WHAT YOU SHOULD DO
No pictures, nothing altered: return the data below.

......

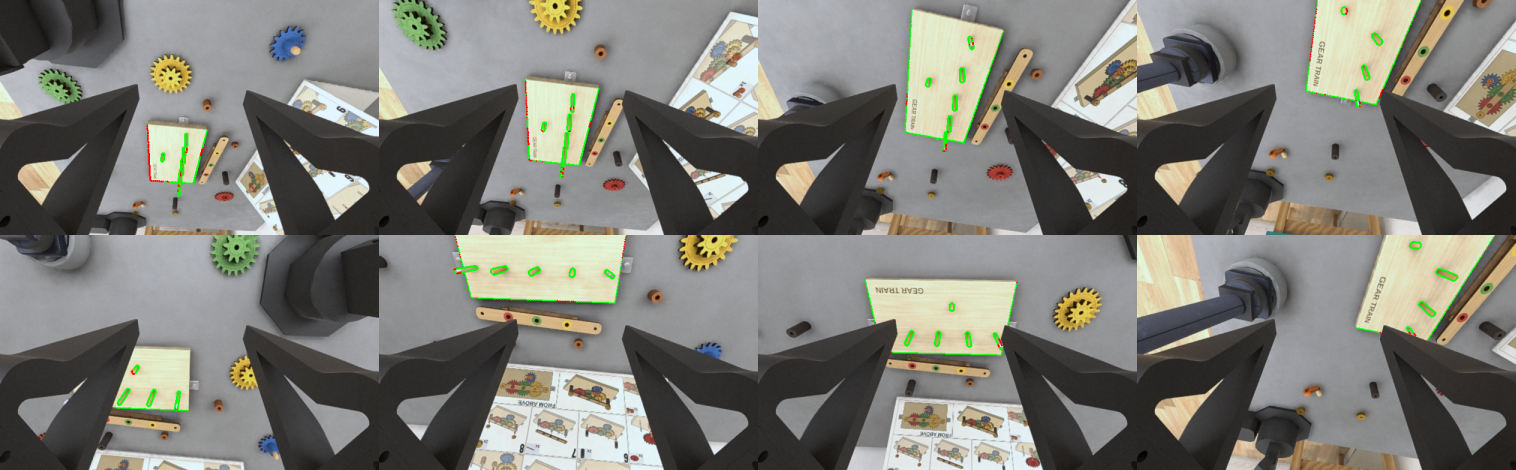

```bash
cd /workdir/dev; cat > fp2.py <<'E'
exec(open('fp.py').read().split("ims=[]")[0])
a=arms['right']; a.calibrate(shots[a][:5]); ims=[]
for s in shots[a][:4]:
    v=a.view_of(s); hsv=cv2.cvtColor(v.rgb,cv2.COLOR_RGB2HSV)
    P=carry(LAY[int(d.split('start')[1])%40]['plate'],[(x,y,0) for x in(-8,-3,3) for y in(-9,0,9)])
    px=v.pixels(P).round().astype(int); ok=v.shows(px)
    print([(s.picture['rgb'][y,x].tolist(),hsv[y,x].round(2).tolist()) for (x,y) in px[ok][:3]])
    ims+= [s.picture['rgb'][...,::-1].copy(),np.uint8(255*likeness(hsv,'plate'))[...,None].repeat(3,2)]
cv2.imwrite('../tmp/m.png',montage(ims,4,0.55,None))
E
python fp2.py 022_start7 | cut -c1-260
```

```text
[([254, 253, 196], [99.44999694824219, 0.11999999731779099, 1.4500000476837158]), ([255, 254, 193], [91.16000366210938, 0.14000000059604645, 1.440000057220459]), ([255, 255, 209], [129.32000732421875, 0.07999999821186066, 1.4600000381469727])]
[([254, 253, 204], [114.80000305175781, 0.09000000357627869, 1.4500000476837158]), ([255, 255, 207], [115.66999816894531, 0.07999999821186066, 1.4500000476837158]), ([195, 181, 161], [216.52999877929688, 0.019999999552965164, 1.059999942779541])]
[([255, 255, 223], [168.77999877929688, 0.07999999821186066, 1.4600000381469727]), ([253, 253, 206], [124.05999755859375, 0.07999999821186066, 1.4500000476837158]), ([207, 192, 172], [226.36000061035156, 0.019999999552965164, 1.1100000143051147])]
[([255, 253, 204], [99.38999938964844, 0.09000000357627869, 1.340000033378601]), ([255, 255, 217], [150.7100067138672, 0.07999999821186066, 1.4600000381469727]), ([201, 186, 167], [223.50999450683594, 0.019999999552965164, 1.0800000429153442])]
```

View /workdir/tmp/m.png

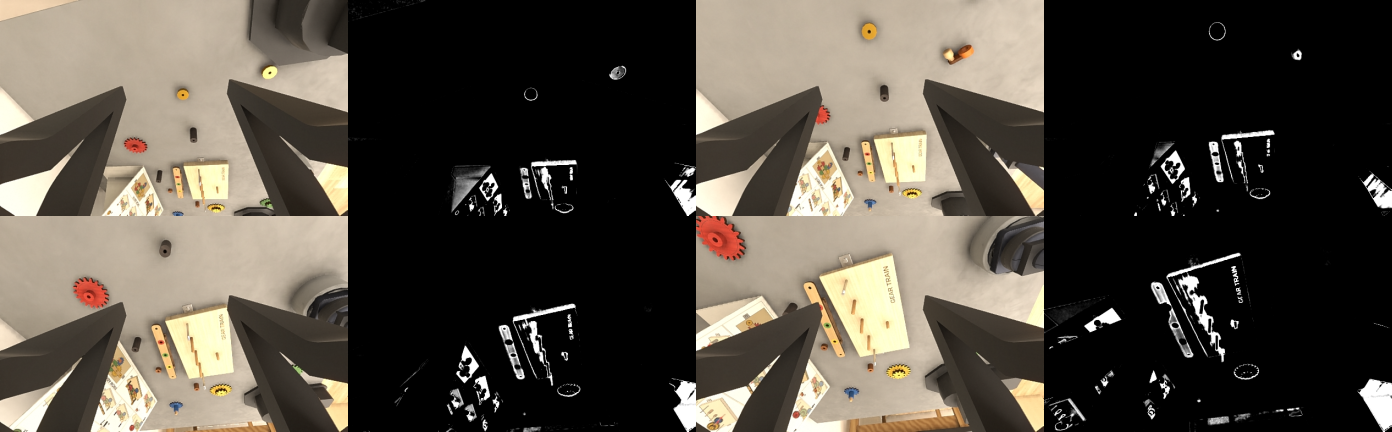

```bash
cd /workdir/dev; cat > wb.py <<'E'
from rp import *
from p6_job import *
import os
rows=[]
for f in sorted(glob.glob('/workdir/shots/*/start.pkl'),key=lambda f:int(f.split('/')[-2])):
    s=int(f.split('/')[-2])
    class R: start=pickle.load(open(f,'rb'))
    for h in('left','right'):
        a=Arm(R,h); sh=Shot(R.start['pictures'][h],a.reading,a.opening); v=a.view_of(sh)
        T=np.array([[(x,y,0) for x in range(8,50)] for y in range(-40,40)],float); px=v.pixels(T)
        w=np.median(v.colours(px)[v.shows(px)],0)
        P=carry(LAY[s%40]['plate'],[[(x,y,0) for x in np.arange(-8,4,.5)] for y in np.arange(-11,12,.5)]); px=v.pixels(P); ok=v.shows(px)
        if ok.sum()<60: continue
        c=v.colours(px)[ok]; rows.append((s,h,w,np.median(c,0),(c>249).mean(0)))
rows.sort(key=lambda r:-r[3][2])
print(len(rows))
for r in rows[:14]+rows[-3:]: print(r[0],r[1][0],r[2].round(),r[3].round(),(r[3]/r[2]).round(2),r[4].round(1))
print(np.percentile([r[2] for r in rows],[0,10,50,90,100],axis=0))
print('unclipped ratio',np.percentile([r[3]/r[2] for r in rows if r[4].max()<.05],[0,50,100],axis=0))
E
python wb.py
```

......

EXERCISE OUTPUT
```bash
cd /workdir/dev; cat > fp2.py <<'E'
exec(open('fp.py').read().split("ims=[]")[0])
a=arms['right']; a.calibrate(shots[a][:5]); ims=[]
for s in shots[a][:4]:
    v=a.view_of(s); hsv=cv2.cvtColor(v.rgb,cv2.COLOR_RGB2HSV)
    P=carry(LAY[int(d.split('start')[1])%40]['plate'],[(x,y,0) for x in(-8,-3,3) for y in(-9,0,9)])
    px=v.pixels(P).round().astype(int); ok=v.shows(px)
    print([(s.picture['rgb'][y,x].tolist(),hsv[y,x].round(2).tolist()) for (x,y) in px[ok][:3]])
    ims+= [s.picture['rgb'][...,::-1].copy(),np.uint8(255*likeness(hsv,'plate'))[...,None].repeat(3,2)]
cv2.imwrite('../tmp/m.png',montage(ims,4,0.55,None))
E
python fp2.py 022_start7 | cut -c1-260
```

```text
[([254, 253, 196], [99.44999694824219, 0.11999999731779099, 1.4500000476837158]), ([255, 254, 193], [91.16000366210938, 0.14000000059604645, 1.440000057220459]), ([255, 255, 209], [129.32000732421875, 0.07999999821186066, 1.4600000381469727])]
[([254, 253, 204], [114.80000305175781, 0.09000000357627869, 1.4500000476837158]), ([255, 255, 207], [115.66999816894531, 0.07999999821186066, 1.4500000476837158]), ([195, 181, 161], [216.52999877929688, 0.019999999552965164, 1.059999942779541])]
[([255, 255, 223], [168.77999877929688, 0.07999999821186066, 1.4600000381469727]), ([253, 253, 206], [124.05999755859375, 0.07999999821186066, 1.4500000476837158]), ([207, 192, 172], [226.36000061035156, 0.019999999552965164, 1.1100000143051147])]
[([255, 253, 204], [99.38999938964844, 0.09000000357627869, 1.340000033378601]), ([255, 255, 217], [150.7100067138672, 0.07999999821186066, 1.4600000381469727]), ([201, 186, 167], [223.50999450683594, 0.019999999552965164, 1.0800000429153442])]
```

View /workdir/tmp/m.png


```bash
cd /workdir/dev; cat > wb.py <<'E'
from rp import *
from p6_job import *
import os
rows=[]
for f in sorted(glob.glob('/workdir/shots/*/start.pkl'),key=lambda f:int(f.split('/')[-2])):
    s=int(f.split('/')[-2])
    class R: start=pickle.load(open(f,'rb'))
    for h in('left','right'):
        a=Arm(R,h); sh=Shot(R.start['pictures'][h],a.reading,a.opening); v=a.view_of(sh)
        T=np.array([[(x,y,0) for x in range(8,50)] for y in range(-40,40)],float); px=v.pixels(T)
        w=np.median(v.colours(px)[v.shows(px)],0)
        P=carry(LAY[s%40]['plate'],[[(x,y,0) for x in np.arange(-8,4,.5)] for y in np.arange(-11,12,.5)]); px=v.pixels(P); ok=v.shows(px)
        if ok.sum()<60: continue
        c=v.colours(px)[ok]; rows.append((s,h,w,np.median(c,0),(c>249).mean(0)))
rows.sort(key=lambda r:-r[3][2])
print(len(rows))
for r in rows[:14]+rows[-3:]: print(r[0],r[1][0],r[2].round(),r[3].round(),(r[3]/r[2]).round(2),r[4].round(1))
print(np.percentile([r[2] for r in rows],[0,10,50,90,100],axis=0))
print('unclipped ratio',np.percentile([r[3]/r[2] for r in rows if r[4].max()<.05],[0,50,100],axis=0))
E
python wb.py
```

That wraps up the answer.